如果三天内不能把此世界变成附庸在玉峰洞天的福地,那此幻梦世界还是会消失不见。”曲莲看着刘涛如此说。
“你的意思是。”刘涛指了指下面朱孝廉所去的房间。
“恩”
“好吧,那你去劝说她吧,如果她同意我就出去通知昆仑仙宫了。”
刘涛与曲莲都不是那种舍己为人的人,所以不约而同地选择了别人。
随即就与曲莲说一声,出了画壁世界。
再说朱孝廉这边,朱孝廉与少女也这般相好过了两天,女伴发觉了,一块把朱举人搜了出来。
对少女开玩笑说:“腹内的小儿已多大了,还想垂发学处女吗?”都拿来头簪耳环,催促她改梳成少妇发型。
少女羞得说不出话来。一个女伴说:“姊妹们,我们不要在这里久待,恐怕人家不高兴。”众女伴笑着离去。
朱举人看了看少女,像云一样形状的发髻高耸着,束发髻的凤钗低垂着,比垂发时更加艳绝人寰。
他见四周无人,便渐渐地和少女亲昵起来,兰花麝香的气味沁人心脾,两人沉浸在欢乐之中。
忽然听到猛烈的皮靴走路的铿铿声,并伴随着绳锁哗哗啦啦的声响。旋即又传来乱纷纷的喧哗争辩的声音。
少女惊起,与朱举人一起偷偷地往外看去,就见有个穿着铁甲的神人,黑脸如漆,手握绳锁,提着大槌,很多女子围绕着他。
金甲神说:“全到了没有?”
众女回答:“已经全到了。”
他又说:“若有藏匿下界凡人的,你们要立即告发,不要自己找罪受!”
众女子同声说:“没有。”
金甲神反转身来像鱼鹰一样凶狠地看着周围,像要进行搜查。
少女非常害怕,吓得面如死灰,慌张失措地对朱举人说:“赶快藏到床底下。”
她自己则开开墙上的小门,仓皇逃去,朱举人趴在床底下,大气不敢出。
不久听到皮靴声来到房内,又走了出去。一会儿,众人的喧闹声渐渐远去,朱举人的心情才稍稍安稳了一点。
然而门外总是有来往说话议论的人。

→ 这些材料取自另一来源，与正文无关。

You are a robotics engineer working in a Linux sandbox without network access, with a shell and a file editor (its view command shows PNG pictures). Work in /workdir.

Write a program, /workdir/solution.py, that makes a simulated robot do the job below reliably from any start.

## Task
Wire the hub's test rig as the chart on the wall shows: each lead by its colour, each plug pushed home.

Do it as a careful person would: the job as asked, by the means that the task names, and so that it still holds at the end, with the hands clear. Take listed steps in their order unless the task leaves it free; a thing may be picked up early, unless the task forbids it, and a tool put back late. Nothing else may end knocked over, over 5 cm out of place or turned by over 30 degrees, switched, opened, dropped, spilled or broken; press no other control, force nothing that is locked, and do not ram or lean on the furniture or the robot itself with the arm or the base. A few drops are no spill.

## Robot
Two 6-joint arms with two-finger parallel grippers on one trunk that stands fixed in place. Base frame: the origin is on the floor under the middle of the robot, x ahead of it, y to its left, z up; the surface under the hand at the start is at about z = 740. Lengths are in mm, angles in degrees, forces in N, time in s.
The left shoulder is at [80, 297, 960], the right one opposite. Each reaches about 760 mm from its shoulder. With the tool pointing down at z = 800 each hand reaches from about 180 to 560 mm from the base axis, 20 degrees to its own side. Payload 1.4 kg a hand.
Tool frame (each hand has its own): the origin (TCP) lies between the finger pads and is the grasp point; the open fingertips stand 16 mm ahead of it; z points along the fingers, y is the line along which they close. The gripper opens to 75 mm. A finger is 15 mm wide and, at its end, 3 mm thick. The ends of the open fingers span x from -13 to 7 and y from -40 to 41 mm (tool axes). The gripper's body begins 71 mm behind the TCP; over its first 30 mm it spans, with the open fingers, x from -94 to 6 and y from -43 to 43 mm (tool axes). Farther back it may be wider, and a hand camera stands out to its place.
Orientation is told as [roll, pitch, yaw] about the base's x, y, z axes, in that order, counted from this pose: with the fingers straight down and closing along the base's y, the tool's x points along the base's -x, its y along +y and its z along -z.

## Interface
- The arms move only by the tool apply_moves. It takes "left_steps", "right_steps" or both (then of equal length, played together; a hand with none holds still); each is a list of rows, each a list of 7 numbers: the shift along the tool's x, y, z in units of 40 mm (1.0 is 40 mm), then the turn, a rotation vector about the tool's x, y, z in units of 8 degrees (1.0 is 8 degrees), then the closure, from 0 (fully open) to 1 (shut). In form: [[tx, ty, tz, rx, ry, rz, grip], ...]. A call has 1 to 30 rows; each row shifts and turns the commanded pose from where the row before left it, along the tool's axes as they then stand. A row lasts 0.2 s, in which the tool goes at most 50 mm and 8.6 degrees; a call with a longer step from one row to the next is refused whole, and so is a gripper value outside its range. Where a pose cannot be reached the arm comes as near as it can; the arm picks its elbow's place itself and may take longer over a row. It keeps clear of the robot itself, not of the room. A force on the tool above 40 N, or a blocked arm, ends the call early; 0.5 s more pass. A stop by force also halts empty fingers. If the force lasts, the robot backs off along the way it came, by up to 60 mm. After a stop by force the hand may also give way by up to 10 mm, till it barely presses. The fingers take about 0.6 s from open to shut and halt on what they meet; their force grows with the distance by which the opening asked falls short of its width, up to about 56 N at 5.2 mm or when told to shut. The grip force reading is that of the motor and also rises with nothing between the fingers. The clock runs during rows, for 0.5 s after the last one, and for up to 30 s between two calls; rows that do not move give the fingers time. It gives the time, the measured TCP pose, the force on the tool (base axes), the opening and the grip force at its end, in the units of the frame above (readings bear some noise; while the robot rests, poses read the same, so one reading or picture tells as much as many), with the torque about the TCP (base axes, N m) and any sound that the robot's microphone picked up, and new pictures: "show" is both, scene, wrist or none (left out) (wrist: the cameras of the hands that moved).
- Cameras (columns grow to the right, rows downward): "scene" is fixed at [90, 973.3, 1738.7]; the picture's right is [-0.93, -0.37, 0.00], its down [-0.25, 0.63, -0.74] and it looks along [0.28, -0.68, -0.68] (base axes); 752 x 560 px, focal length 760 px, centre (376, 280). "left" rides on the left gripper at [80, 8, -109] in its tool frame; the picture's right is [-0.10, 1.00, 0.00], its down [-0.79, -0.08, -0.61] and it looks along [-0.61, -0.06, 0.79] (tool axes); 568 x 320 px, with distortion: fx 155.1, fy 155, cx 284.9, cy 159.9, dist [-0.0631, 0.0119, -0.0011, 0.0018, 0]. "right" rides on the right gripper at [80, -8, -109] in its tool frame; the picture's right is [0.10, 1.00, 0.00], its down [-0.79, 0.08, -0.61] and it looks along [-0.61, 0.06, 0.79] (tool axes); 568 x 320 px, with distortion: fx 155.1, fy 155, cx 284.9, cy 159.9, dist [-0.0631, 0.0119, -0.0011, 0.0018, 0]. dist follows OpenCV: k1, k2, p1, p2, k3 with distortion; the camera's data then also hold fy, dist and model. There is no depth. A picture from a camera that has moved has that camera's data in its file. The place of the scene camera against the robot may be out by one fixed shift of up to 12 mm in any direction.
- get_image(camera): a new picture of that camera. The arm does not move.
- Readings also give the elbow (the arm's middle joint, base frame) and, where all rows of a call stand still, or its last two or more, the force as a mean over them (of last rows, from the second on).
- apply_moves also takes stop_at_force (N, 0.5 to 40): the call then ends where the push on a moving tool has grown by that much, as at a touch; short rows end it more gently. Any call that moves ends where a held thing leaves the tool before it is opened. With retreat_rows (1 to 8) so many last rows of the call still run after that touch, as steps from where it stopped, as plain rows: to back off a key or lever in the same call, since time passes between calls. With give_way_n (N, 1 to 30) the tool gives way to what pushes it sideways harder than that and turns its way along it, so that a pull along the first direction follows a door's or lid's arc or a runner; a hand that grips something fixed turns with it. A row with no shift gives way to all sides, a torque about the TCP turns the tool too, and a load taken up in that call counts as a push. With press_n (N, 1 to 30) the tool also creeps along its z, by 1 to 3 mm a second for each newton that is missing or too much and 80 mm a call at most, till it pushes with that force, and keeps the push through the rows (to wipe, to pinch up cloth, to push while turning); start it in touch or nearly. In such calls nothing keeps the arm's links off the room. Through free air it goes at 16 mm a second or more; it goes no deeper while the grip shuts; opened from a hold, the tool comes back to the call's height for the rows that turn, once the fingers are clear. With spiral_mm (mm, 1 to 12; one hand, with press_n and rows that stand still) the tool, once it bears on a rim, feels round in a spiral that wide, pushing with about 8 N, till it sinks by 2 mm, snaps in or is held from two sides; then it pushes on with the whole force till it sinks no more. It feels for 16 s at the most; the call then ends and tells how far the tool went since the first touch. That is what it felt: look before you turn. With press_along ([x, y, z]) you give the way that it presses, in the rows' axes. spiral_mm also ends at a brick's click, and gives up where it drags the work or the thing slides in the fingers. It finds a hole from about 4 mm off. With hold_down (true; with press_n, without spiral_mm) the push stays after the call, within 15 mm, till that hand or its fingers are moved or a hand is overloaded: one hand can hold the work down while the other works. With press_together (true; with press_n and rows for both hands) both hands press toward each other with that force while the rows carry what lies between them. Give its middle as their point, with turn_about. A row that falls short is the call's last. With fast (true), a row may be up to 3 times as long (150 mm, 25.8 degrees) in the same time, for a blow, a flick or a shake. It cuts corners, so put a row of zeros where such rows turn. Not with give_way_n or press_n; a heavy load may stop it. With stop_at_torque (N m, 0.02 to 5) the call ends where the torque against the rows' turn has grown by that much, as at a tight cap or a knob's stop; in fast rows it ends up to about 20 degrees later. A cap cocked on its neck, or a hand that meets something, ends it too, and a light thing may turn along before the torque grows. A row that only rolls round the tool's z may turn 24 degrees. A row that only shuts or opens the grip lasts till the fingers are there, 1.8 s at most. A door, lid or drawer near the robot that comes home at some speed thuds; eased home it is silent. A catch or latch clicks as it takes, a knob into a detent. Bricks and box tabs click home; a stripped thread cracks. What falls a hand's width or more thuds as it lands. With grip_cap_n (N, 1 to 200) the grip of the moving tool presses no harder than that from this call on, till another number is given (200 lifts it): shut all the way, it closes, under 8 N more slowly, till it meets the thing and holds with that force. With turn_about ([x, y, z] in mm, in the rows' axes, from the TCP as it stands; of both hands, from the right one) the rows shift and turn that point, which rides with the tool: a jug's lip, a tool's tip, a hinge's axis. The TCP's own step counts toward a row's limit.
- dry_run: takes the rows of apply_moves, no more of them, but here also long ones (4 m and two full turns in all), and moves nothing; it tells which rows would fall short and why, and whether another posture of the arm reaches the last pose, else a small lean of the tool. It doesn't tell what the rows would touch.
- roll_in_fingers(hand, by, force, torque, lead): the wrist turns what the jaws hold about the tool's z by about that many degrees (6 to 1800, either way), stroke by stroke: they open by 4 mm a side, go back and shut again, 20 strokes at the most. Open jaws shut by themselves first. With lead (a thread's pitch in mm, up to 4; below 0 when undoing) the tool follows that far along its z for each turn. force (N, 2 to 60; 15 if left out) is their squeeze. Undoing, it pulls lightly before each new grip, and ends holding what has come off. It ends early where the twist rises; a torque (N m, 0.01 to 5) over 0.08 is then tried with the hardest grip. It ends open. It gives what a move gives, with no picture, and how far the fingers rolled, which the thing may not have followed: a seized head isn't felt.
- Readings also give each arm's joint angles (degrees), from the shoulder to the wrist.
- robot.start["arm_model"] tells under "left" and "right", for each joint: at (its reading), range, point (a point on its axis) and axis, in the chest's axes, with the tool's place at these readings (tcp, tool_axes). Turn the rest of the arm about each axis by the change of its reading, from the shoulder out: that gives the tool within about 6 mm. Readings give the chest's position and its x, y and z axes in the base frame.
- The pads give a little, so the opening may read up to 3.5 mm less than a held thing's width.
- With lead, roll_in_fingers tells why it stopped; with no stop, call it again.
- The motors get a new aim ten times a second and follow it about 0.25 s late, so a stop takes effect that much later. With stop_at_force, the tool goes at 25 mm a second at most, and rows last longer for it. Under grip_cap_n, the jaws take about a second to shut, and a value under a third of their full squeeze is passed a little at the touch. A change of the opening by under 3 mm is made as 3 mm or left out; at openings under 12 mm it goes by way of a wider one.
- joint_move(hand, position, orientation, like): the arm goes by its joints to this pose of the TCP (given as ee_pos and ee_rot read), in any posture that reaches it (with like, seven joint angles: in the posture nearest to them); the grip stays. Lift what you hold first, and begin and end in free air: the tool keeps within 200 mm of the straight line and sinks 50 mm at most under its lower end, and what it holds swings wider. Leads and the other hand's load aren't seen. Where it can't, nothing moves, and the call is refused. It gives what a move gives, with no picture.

他心神不宁地趴了很久,觉得耳如蝉鸣,眼里冒火,几乎没法忍耐。
但也只有静静听着,等待少女,竟然不再记得自已是从哪里来的了。
刘涛出了画壁世界后,便见孟龙潭还在大殿内观看画壁。
便继续敛气屏息的凝神倾听。
孟龙潭在大殿中,转眼不见了朱举人,便很奇怪地问老僧。
老僧笑着说:“去听宣讲佛法去了。”孟龙潭问道:“在什么地方?”
老僧回答说:“不远。”
过了一会儿,老僧用手指弹着墙壁呼唤说:“朱施主游玩这么久了,怎么还不归来?”
立即见壁画上出现了朱举人的像,他侧耳站立,像是听见了。
老僧又呼唤说:“你的游伴久等了。”
朱举人于是飘飘忽忽从墙壁上下来,灰心呆立,目瞪足软。
孟龙潭看见了连忙过来看了一眼朱孝廉,见朱孝廉面色蜡黄,又随着朱孝廉的目光看向画壁。
只见刚刚看见的两个散花天女还是垂发样式,只这一会,两个散花天女都像云一样形状的发髻高耸着,束发髻的凤钗低垂着,比垂发时更加艳绝人寰。
朱举人很惊异地向老僧行礼,问他这是怎么回事。老僧笑着说:“幻觉生自人心,贫僧怎么能解呢!”
朱举人胸中郁闷不舒,孟龙潭心中则惊骇无主。
刘涛在旁观察许久,确认这老僧知道这画壁世界的存在,当下也不戳穿,遂先随朱孝廉与孟龙潭一起起身告辞,顺阶而下出门下山去了。